A decade ago, the online indie music
retailer built a better mousetrap. It’s still working, too.




Matt Wishnow was
apologizing for the mess. They’re moving office soon, he explained. Since
Insound moved into their downtown Manhattan
offices in the late ‘90s, their inventory has expanded. Considerably. And now,
as the company prepared for its 10th anniversary, enormous boxes were
spilling over with silkscreened t-shirts, and posters and vinyl records covered
every wall and surface. “We basically went from a CD store that sold a little
bit of vinyl to a vinyl and merchandise store that sells a little bit of CDs,”
he joked. “Obviously our inventory storage needs changed.”


Insound’s new
home is the old No. 2 Pencil Factory building on Greenpoint Avenue. “It’s an industrial
warehouse space, so we can actually have a warehouse that’s separate from our
office,” Wishnow announced excitedly.


Despite the
mess, his office looked exactly like what you’d expect for a longtime indie
rock superfan and the owner of an incredibly successful online music retailer.
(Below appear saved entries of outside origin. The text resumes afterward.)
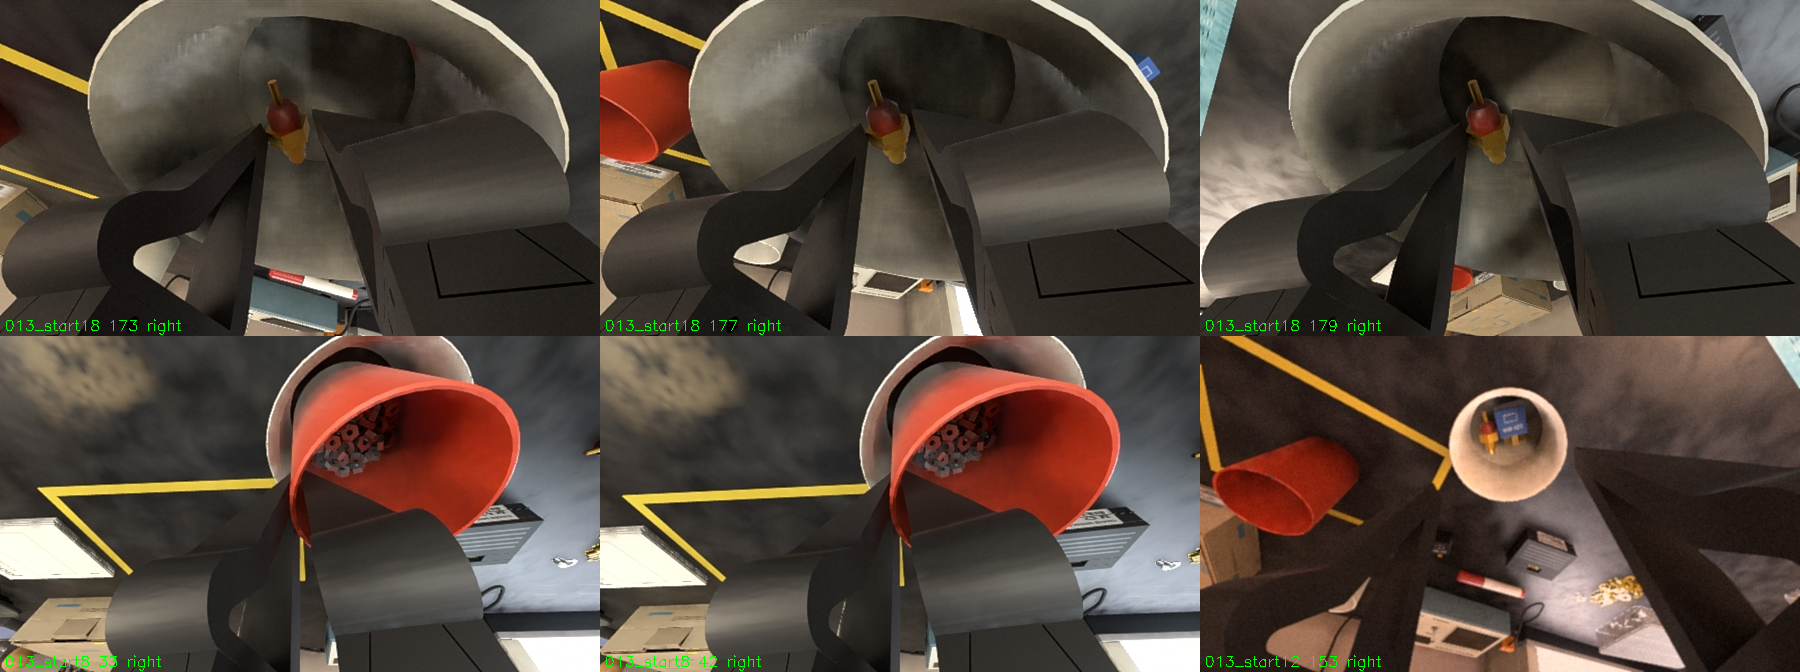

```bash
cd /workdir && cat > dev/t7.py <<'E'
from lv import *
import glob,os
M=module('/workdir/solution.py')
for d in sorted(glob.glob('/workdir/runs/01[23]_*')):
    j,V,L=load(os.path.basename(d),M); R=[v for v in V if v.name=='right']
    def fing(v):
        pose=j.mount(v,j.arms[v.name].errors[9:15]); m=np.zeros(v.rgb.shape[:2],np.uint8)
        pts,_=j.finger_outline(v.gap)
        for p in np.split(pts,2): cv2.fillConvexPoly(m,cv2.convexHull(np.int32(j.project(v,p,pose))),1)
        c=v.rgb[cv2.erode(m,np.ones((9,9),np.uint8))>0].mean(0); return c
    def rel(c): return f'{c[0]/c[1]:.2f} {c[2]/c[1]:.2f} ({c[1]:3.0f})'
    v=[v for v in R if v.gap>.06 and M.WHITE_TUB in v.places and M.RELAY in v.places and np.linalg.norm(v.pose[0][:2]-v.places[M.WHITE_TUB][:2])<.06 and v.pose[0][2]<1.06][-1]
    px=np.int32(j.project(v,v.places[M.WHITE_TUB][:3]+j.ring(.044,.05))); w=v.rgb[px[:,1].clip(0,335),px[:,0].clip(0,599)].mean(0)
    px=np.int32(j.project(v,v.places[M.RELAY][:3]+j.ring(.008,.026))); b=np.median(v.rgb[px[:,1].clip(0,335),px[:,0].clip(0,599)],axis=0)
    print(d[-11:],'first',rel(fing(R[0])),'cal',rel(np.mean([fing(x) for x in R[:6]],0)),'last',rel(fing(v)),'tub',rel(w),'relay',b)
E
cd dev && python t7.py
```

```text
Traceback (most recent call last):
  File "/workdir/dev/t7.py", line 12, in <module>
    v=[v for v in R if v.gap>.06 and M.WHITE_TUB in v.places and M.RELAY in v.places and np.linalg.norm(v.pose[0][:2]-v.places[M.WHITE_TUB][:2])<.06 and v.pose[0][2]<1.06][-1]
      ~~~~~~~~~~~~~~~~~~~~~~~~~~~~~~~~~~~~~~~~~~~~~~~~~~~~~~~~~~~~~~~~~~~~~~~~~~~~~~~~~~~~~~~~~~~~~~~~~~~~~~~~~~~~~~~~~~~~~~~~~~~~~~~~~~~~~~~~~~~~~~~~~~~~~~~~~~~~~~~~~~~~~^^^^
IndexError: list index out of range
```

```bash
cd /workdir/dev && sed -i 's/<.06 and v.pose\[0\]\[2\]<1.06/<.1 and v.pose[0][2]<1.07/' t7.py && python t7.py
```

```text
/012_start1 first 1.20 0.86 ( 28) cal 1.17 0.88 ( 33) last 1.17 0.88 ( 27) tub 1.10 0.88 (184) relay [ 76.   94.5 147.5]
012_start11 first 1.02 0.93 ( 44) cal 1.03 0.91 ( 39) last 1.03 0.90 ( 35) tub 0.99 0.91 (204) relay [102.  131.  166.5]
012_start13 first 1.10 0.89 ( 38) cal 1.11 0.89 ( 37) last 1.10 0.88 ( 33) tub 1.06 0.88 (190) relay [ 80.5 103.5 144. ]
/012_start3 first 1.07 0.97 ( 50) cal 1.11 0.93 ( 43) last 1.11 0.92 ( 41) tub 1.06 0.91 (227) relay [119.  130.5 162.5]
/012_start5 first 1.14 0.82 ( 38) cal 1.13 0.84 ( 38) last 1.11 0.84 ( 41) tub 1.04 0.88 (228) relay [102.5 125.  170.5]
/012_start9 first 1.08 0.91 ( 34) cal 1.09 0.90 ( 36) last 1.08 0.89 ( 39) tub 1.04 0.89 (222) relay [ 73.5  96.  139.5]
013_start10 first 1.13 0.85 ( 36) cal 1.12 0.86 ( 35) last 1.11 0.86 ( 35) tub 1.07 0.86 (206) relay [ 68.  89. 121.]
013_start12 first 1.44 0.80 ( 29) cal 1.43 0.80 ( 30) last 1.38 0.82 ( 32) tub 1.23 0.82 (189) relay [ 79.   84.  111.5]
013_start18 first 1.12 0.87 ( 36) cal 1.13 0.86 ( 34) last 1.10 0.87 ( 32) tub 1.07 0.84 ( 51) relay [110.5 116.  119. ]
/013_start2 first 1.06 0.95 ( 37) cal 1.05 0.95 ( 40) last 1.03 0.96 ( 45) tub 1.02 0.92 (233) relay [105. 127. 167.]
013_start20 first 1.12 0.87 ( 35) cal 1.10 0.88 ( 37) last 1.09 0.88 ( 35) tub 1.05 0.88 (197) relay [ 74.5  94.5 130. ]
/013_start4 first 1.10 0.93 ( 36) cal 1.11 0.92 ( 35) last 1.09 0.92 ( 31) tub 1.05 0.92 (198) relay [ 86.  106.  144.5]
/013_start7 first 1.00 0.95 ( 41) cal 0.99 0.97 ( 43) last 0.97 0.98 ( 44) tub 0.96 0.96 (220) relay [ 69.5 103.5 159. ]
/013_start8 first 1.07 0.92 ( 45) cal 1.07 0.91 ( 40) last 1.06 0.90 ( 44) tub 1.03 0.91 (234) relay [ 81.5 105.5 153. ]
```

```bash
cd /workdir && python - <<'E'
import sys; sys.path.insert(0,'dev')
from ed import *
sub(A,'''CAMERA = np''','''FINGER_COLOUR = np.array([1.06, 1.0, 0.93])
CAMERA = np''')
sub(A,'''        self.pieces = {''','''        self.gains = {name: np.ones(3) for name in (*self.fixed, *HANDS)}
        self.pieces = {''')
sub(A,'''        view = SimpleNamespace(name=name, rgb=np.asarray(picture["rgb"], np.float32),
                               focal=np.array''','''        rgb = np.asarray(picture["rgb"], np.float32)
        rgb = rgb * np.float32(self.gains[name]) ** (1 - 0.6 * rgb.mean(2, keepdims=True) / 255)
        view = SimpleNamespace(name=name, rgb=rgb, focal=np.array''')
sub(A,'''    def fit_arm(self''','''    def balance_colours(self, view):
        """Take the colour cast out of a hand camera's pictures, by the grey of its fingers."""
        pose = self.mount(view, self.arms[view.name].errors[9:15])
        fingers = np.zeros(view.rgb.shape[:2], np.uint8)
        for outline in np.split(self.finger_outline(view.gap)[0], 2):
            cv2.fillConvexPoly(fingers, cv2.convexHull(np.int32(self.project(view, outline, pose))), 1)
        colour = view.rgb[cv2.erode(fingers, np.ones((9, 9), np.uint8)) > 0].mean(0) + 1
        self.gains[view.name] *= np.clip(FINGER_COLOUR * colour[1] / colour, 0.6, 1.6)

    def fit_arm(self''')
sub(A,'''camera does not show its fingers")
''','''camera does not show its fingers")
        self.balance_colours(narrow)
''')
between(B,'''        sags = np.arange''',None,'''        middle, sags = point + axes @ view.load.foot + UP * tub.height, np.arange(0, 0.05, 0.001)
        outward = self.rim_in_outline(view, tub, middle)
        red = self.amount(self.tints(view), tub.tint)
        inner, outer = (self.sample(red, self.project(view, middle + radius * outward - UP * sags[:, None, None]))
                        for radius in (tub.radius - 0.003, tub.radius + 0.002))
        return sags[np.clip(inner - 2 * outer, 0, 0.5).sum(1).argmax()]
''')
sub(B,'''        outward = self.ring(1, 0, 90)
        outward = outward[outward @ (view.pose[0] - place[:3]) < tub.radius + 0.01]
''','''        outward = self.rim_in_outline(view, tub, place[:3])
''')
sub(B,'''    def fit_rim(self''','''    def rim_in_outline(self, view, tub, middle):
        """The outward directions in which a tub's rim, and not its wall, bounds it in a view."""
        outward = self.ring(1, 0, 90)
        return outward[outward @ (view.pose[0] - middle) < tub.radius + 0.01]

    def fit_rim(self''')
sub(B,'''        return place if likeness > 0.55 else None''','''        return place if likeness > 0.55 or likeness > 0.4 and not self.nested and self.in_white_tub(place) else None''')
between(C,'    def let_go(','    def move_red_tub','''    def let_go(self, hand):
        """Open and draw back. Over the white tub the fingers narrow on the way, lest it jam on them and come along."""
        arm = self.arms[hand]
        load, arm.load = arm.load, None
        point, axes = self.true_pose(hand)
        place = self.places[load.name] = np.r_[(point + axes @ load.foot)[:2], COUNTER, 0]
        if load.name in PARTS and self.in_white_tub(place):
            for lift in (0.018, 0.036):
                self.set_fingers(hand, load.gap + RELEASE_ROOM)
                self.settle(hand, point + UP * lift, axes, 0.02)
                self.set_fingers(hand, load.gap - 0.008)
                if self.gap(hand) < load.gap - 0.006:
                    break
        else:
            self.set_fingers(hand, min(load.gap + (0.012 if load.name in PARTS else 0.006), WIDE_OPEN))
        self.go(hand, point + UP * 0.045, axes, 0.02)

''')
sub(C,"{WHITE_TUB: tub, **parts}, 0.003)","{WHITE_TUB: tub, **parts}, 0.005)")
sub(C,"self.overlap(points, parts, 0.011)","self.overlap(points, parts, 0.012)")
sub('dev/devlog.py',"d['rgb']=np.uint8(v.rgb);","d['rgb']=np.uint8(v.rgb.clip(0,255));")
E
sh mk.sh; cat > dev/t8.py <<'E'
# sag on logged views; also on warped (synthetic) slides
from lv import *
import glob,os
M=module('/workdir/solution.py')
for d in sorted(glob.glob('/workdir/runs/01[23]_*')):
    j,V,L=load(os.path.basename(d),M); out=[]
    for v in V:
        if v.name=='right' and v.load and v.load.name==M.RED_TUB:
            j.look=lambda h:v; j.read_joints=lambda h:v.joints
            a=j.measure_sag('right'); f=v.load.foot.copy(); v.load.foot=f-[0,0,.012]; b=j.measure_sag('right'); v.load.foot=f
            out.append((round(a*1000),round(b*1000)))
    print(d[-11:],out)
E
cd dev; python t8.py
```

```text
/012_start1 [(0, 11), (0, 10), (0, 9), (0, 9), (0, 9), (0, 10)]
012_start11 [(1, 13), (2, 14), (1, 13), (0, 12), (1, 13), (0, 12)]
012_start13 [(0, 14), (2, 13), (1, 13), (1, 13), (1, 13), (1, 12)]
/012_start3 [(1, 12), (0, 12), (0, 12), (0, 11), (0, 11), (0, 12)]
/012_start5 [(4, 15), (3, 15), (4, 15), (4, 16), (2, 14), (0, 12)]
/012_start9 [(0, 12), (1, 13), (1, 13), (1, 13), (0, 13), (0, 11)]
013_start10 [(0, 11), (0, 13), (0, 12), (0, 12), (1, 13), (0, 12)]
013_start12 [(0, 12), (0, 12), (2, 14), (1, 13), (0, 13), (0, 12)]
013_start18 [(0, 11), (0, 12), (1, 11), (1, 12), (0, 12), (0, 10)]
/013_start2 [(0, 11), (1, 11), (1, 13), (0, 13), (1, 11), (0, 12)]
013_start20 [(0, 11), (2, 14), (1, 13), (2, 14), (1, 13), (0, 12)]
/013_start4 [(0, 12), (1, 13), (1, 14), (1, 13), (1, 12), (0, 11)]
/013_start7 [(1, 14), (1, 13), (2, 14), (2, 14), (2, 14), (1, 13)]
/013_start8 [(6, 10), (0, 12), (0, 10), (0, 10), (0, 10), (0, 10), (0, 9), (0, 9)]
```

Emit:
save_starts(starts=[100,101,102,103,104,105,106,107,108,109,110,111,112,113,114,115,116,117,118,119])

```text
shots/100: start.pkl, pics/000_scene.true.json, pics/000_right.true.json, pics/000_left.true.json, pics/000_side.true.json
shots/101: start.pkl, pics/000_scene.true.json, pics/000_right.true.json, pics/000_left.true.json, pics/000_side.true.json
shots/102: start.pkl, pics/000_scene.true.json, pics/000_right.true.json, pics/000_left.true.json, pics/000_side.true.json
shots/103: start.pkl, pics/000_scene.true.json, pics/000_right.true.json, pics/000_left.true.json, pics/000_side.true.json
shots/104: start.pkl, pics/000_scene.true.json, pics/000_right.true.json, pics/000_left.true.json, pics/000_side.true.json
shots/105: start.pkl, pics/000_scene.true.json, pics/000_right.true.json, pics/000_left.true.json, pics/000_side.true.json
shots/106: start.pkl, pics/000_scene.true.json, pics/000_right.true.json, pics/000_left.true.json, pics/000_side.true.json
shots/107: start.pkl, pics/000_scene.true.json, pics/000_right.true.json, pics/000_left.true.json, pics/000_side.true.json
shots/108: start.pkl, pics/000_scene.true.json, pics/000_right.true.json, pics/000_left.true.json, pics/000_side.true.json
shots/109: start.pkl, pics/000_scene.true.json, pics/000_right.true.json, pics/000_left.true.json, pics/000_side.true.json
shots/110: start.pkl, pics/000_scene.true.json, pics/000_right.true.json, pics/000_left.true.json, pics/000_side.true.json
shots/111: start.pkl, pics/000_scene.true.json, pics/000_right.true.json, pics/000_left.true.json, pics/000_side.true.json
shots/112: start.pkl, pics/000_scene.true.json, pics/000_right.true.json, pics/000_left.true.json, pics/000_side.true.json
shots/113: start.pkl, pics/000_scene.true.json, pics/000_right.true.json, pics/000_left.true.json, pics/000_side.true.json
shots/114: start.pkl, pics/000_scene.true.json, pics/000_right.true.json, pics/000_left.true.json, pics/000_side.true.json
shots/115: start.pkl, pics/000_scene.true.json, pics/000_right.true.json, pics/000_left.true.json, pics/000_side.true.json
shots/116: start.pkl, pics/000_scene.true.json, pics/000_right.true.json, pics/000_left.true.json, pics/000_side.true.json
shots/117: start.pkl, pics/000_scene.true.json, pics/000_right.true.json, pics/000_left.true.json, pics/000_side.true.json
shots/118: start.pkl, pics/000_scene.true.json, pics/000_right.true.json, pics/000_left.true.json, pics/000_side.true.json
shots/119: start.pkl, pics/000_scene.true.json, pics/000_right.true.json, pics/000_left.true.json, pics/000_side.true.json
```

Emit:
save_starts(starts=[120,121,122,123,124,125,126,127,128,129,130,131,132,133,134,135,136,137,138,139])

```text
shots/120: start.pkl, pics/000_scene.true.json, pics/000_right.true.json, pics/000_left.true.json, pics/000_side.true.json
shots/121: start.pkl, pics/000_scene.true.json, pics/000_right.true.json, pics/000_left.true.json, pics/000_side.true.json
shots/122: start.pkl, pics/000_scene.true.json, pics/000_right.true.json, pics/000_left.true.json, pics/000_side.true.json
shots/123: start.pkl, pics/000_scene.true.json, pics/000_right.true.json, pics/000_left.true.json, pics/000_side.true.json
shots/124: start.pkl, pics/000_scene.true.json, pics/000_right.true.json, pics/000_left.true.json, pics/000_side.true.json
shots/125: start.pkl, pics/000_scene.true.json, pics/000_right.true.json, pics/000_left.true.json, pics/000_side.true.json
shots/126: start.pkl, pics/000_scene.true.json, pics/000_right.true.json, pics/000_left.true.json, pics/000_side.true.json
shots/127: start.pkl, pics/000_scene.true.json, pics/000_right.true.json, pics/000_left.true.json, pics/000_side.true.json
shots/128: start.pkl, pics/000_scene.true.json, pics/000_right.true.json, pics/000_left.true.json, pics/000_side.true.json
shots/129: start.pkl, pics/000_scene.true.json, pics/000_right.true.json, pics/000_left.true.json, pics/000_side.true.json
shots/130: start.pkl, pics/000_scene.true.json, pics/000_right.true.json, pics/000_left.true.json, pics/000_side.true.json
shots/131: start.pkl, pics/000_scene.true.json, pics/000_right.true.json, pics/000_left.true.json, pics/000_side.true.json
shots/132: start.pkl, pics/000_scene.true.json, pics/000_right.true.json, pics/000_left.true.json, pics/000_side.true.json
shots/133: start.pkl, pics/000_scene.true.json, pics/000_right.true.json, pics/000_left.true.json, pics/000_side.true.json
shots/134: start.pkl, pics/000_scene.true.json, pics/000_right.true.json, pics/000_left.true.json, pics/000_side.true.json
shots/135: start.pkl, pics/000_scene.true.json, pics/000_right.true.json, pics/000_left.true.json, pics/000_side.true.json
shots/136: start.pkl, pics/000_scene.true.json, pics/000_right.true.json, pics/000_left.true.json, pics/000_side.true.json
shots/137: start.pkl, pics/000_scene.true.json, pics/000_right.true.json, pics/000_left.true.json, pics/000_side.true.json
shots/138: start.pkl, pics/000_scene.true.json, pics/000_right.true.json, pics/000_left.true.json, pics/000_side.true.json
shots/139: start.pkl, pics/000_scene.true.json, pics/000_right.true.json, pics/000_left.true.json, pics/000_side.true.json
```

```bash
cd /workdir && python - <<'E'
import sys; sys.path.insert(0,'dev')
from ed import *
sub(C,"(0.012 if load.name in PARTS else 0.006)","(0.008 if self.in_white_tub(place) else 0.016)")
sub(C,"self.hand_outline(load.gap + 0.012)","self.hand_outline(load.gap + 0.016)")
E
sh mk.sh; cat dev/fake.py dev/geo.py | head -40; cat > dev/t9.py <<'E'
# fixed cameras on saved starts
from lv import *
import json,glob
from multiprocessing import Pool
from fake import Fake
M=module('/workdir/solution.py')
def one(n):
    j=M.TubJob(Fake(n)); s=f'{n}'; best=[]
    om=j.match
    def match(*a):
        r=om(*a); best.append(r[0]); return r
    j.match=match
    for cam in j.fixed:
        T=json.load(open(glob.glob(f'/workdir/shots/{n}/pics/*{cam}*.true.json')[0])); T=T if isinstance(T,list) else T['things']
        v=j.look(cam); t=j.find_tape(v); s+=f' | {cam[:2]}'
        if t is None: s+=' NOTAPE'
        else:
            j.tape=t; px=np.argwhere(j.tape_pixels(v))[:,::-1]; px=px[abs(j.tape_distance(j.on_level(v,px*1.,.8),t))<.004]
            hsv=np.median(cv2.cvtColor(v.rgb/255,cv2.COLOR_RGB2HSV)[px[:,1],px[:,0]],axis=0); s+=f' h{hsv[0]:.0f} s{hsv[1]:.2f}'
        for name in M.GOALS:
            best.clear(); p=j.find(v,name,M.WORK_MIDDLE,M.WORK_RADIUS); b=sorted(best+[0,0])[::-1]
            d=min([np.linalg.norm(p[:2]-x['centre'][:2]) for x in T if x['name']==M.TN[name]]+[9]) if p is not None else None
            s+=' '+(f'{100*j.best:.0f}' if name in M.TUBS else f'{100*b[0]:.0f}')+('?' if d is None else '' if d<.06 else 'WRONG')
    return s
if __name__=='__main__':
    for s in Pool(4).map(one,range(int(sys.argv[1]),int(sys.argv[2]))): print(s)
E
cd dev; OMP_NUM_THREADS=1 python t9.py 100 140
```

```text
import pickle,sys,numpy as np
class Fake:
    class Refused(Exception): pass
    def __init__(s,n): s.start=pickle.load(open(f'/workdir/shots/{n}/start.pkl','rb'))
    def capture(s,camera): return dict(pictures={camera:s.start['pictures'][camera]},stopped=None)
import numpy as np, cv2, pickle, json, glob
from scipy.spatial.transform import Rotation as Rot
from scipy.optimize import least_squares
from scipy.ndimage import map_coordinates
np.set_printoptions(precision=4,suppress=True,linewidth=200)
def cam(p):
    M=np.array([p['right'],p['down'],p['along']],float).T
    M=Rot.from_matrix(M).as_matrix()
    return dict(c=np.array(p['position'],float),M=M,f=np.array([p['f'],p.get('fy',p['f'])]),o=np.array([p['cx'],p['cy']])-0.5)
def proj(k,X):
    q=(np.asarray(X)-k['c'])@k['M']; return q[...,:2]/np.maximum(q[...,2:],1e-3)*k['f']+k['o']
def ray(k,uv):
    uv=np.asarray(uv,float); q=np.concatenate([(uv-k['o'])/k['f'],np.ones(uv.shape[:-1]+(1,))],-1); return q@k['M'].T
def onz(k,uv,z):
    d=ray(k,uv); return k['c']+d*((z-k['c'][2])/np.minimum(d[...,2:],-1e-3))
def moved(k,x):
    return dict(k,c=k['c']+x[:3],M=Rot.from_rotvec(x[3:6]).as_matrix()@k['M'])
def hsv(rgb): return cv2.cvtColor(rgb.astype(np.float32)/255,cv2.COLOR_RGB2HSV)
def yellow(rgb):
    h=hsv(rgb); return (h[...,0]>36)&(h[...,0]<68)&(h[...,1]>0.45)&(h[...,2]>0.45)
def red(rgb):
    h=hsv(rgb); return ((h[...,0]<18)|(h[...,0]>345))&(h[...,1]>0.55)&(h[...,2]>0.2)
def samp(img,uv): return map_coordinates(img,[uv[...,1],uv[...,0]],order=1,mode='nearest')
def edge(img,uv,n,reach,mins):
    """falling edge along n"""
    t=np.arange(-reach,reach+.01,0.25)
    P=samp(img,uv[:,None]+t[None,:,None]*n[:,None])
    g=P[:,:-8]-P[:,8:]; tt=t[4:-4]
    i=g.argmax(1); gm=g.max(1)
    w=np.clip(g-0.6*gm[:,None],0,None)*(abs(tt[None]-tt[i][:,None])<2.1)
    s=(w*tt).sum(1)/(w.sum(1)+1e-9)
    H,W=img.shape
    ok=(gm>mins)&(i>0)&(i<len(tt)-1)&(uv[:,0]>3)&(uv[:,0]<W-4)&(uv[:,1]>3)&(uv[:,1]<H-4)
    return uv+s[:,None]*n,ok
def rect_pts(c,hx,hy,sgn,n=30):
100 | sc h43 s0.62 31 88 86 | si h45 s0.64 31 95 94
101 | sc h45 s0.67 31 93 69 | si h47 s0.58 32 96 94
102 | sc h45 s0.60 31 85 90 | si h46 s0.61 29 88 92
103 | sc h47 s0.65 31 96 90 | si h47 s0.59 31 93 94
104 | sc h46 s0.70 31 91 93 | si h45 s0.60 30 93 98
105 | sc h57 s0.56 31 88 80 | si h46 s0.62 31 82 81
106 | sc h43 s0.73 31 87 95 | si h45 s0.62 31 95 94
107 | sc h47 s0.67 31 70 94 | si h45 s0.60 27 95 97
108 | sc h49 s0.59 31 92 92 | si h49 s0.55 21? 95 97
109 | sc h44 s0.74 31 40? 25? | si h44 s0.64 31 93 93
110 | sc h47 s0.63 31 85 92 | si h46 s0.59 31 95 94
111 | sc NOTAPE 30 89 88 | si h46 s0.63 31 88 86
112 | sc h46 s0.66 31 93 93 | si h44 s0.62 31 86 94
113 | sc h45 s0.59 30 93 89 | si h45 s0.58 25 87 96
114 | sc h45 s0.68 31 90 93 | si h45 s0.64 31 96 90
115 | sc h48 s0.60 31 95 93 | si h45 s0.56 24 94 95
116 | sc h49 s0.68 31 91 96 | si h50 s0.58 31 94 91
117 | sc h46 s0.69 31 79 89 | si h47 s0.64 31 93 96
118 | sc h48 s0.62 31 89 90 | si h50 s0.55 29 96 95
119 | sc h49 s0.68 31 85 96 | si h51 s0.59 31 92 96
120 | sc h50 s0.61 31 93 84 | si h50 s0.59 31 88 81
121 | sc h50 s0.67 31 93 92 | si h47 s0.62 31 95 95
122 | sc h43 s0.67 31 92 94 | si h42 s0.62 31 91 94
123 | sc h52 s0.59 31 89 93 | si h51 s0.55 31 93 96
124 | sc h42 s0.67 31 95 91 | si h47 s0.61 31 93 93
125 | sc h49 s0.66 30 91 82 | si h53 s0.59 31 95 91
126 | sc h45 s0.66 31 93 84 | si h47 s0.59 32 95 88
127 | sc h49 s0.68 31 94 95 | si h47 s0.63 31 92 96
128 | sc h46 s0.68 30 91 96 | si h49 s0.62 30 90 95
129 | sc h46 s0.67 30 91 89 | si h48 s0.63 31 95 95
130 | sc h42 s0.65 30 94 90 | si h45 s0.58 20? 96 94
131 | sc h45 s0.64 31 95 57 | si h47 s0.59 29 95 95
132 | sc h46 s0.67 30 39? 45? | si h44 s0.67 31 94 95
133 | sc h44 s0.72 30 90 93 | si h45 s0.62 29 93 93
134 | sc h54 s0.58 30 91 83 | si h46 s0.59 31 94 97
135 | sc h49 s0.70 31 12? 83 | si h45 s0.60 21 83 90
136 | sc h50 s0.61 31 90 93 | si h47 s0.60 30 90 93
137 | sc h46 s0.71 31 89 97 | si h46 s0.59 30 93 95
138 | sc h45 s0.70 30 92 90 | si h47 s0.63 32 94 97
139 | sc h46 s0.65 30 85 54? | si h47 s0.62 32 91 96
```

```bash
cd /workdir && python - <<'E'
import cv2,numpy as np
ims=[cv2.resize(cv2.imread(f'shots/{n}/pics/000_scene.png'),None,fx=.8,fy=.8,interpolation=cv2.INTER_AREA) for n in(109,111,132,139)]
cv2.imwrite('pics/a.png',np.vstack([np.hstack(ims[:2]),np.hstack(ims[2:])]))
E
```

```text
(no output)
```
A
tiny black charcoal barbeque occupied the corner, a dog bed was on the floor, a
futon along one wall, and a beat-up vinyl copy of Neil Diamond’s Greatest Hits was propped up on his desk.


Talking to Wishnow,
it seemed like a lot of Insound’s success has been more about hard work than
with anticipating trends in tastes. Because they were willing to do the legwork
early on, they managed to corner a market and stay there.


Right out of
college in 1996, Wishnow was working as an ad copywriter at Electra. Finding an
Indie rock kindred spirit in Arie Sass, who worked in Electra’s finance department
at the time, the pair, along with Wishnow’s roommate Christian Anthony, started
looking for a niche that needed an internet startup. “Indie stuff was not well
distributed in the mid-‘90s. That was the impetus for the idea. Arie and I were
mail order kids. We’d fill out mail-order forms, we’d wrap our money tinfoil,
we’d send it in and get our seven-inches or our T-shirts and CDs.”


Most of America
didn’t have record stores that stocked independent releases, so there was a
definite need for a place to buy them online. The three friends divvied up the
work, Matt taking on marketing, Arie taking on technology and buying, and
Christian helming business and finance. In the summer of 1998, Insound was


It wasn’t all
smooth sailing stocking their store, as independent distribution in 1999
basically didn’t exist. The Insound team started dealing directly with labels,
and eventually to bands directly – something that is common practice for them
now. They built up a warehouse-style inventory of products that hadn’t
previously been available all in one place, and in doing so set a precedent for
independent music retail.


The Insound of
today is a one-stop shop for independent music fans. Wishnow excitedly showed
me a new shelving unit designed specifically for vinyl records that assembles
easily as well as the latest T-shirt and poster designs they recently commissioned.
Insound works with some of the best silkscreen artists in the business, like
Jason Munn, to create beautiful and unique poster and T-shirt art. They couple
digital downloads of a record with the purchase of a vinyl piece or, in some
cases, any other piece of band merch.


As the CD dies its
timely death, Insound’s collection of alternative music products becomes more
and more relevant. Especially when it comes to vinyl. Said Wishnow of his
customers, “Being an avid music fan for me means not just having a big
collection of digital music on my computer and my iPod, it means having music
physically in my life.”


That is why he
believes as record labels fail, Insound continues to grow. Maintaining its
integrity even after selling out to the Alternative Distributor Alliance,
Insound has continued to provide what the rest of the industry has failed to. People
are still captivated by music they can hold in their hands, wear, and explore
in real life. “The market sort of pointed us in the right direction and said,
‘We don’t need another digital music store.'”


At the 2009
South by Southwest Festival in Austin,
Insound celebrated its anniversary with an incredible party that included
performances by, among others, The Hold Steady and a reunited American Analog
Set. It was a physical representation of the respect that the industry and the
artists have for Insound.


“The SXSW event
was very special for us.” Wishnow said. “On the one hand, 10 years is not a
long time. In internet years it is; I’ve seen a lot of companies come and go,
so there is a certain sense of perspective that you get. But it’s really nice
to have a continuous 10 years to look back and see how everything has changed.”